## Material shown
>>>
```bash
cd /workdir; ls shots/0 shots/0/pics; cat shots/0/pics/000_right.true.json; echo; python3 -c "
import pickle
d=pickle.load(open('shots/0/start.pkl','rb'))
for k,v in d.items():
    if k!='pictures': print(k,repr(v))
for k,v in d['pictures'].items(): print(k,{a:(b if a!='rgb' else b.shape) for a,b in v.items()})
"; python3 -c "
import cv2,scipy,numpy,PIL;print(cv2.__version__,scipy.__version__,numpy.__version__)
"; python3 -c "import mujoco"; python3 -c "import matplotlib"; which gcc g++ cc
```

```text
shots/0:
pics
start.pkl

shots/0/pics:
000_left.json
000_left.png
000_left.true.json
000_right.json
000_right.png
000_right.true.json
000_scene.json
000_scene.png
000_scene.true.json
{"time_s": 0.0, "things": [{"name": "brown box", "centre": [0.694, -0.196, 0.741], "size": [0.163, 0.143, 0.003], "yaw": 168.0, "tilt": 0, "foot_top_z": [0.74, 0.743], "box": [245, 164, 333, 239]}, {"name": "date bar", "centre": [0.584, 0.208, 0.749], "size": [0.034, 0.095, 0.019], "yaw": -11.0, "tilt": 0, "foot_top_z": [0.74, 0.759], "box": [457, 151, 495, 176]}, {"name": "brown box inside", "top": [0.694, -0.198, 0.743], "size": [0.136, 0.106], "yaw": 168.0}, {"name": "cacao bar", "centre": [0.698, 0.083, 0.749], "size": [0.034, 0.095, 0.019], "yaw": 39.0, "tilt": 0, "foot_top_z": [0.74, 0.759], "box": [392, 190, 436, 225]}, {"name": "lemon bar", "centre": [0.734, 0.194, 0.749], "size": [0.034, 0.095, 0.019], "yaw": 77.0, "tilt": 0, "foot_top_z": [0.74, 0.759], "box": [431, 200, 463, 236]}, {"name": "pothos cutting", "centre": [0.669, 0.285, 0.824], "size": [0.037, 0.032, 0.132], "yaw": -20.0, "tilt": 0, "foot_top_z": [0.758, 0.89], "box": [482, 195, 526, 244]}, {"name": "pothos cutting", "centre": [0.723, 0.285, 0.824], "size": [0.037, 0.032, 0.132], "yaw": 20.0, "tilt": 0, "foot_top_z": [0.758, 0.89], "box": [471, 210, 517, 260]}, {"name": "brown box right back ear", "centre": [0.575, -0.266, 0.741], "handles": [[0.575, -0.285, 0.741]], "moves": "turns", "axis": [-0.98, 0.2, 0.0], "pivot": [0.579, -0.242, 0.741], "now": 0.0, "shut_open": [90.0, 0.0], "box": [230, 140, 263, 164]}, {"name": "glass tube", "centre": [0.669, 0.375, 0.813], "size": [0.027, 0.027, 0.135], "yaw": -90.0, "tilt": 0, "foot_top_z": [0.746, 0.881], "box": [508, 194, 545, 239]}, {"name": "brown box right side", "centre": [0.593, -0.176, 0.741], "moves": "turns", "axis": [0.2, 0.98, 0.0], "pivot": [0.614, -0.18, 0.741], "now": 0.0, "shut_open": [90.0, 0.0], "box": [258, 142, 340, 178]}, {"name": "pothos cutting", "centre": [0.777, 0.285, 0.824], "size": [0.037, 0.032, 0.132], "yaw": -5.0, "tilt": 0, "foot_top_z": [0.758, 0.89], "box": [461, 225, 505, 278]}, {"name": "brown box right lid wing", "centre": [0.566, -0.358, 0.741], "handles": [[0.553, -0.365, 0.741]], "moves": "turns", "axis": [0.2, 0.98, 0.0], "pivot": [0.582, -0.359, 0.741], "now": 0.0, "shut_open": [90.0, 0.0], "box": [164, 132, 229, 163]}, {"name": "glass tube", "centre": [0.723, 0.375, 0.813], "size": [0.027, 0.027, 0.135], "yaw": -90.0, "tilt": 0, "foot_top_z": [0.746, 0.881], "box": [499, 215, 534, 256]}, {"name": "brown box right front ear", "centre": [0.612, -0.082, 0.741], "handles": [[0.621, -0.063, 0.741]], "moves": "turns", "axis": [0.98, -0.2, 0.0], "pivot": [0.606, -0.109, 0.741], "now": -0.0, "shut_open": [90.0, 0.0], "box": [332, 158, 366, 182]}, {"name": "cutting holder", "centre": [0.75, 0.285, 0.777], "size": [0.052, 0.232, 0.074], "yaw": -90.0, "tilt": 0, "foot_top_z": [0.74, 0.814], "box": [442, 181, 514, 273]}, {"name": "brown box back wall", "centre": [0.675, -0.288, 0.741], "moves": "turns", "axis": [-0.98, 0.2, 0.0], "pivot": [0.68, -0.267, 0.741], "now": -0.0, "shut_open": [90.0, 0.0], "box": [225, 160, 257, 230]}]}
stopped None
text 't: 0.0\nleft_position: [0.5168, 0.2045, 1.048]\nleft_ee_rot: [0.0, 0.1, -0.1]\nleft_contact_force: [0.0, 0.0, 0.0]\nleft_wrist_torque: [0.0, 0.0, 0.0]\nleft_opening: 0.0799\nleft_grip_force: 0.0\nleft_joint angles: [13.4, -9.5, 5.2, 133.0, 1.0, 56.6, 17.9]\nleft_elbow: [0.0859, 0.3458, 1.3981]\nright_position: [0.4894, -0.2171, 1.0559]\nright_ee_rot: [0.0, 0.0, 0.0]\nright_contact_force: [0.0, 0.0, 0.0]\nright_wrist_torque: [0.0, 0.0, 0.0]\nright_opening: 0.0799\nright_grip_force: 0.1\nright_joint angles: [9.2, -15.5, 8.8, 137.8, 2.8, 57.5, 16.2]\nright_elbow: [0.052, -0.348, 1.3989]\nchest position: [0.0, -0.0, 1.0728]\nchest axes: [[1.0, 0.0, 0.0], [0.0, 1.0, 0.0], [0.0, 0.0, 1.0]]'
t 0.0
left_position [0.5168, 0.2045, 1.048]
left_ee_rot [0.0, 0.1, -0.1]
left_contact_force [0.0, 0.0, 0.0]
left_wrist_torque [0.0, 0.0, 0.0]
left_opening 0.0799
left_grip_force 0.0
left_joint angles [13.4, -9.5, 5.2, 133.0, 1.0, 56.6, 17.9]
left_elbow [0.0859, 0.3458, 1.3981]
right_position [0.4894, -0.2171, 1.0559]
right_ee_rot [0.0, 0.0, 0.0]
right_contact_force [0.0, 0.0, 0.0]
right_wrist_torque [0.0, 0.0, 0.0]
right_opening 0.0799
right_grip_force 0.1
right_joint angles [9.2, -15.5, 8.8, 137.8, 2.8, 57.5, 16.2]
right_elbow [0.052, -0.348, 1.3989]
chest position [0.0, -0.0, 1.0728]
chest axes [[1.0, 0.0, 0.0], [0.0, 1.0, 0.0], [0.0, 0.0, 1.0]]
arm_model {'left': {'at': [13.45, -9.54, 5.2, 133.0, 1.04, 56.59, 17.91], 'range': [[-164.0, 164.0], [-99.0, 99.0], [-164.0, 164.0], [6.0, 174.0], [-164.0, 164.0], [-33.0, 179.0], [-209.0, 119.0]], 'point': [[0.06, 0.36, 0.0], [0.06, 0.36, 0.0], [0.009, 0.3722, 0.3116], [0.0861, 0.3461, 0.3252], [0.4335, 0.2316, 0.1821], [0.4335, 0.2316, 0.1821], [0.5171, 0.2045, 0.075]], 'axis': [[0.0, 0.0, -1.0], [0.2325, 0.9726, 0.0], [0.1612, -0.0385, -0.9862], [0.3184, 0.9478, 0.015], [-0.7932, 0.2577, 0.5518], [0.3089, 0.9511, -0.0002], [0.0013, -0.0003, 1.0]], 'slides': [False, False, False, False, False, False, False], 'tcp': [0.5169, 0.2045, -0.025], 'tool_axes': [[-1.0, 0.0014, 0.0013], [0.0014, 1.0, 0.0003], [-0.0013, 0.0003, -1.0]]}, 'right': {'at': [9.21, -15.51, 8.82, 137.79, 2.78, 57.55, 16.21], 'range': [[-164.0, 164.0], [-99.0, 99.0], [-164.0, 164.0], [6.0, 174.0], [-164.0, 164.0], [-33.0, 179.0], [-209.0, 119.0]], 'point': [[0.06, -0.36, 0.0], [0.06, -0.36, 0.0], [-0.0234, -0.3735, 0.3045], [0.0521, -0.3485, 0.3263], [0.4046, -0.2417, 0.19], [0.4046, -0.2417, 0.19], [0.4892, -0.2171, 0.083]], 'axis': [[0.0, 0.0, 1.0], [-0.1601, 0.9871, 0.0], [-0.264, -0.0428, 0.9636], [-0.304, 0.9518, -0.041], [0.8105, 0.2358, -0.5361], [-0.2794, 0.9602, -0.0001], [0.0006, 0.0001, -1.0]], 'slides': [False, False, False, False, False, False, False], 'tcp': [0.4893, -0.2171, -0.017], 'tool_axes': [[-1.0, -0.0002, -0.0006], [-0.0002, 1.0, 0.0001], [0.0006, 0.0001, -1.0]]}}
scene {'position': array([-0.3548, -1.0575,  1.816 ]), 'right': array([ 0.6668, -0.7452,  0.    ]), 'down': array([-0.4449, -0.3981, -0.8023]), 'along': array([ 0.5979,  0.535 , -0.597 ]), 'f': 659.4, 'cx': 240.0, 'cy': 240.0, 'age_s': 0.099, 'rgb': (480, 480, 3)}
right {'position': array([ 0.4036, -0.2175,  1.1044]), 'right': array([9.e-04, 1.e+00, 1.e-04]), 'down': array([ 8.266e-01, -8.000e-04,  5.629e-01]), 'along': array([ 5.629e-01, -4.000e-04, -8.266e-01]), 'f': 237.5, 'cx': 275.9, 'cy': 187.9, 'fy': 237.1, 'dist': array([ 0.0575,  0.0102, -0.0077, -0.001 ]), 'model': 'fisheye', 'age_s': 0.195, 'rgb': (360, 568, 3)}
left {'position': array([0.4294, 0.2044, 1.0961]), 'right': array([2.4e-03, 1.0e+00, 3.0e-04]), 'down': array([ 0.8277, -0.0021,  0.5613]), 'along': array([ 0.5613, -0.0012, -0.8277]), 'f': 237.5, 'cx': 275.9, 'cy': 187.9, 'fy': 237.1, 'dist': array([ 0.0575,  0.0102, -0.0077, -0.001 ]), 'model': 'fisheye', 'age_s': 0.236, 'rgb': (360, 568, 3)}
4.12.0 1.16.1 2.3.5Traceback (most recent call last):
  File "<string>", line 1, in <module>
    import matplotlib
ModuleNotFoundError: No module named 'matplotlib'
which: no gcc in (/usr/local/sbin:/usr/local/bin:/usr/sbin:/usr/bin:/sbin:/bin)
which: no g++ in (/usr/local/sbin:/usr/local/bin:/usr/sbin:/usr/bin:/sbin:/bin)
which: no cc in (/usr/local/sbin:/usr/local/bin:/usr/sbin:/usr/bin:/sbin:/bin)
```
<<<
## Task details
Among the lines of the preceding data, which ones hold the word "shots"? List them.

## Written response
cd /workdir; ls shots/0 shots/0/pics; cat shots/0/pics/000_right.true.json; echo; python3 -c "
d=pickle.load(open('shots/0/start.pkl','rb'))
shots/0:
shots/0/pics:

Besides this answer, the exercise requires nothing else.